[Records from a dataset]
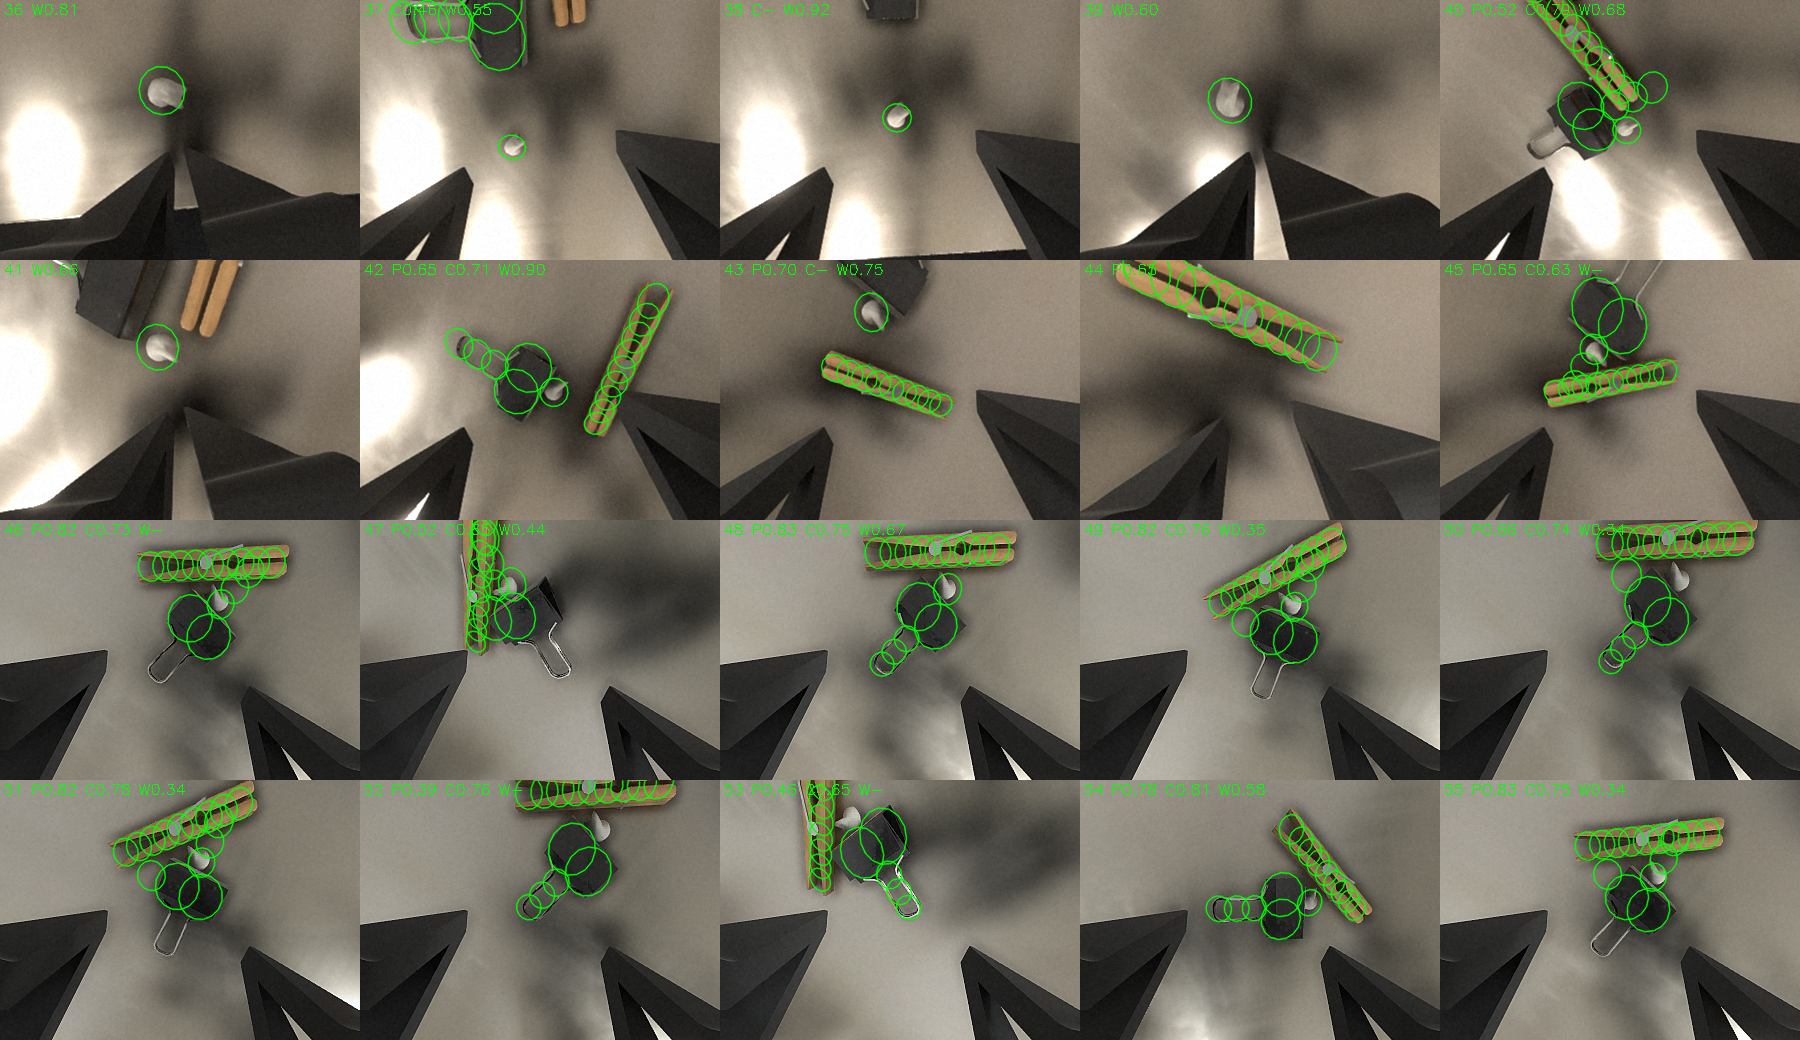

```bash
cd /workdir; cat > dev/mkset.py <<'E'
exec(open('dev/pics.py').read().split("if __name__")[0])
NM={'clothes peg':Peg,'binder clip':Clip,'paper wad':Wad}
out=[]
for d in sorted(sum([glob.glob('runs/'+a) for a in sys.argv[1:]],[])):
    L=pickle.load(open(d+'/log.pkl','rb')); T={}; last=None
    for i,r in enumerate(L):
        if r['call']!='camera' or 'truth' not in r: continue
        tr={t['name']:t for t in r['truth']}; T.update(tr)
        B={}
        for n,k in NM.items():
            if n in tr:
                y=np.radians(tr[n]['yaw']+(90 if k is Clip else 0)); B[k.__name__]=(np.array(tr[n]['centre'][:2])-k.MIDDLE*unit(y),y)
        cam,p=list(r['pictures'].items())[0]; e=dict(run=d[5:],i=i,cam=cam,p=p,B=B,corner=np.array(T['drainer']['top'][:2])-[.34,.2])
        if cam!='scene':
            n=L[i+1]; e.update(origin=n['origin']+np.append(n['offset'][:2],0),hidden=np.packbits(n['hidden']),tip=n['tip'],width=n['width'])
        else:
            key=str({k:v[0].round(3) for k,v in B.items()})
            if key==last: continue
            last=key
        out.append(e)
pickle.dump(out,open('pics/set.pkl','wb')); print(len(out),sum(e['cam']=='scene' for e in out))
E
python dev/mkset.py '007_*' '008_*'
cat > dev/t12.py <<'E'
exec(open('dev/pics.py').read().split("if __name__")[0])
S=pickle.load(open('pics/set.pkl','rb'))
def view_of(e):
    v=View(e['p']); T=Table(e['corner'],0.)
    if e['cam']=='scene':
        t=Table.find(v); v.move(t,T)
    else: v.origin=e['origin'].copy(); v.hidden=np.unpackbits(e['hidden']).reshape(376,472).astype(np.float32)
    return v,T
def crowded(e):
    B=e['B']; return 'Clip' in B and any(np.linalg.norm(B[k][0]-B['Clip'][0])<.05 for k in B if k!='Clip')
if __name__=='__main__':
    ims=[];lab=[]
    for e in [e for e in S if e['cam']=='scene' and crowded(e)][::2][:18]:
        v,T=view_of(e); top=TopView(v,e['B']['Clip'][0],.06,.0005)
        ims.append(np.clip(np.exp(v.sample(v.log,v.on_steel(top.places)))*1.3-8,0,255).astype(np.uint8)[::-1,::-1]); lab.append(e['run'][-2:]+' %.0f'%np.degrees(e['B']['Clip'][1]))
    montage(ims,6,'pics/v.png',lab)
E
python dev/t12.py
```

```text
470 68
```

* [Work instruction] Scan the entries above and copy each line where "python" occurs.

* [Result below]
python dev/mkset.py '007_*' '008_*'
python dev/t12.py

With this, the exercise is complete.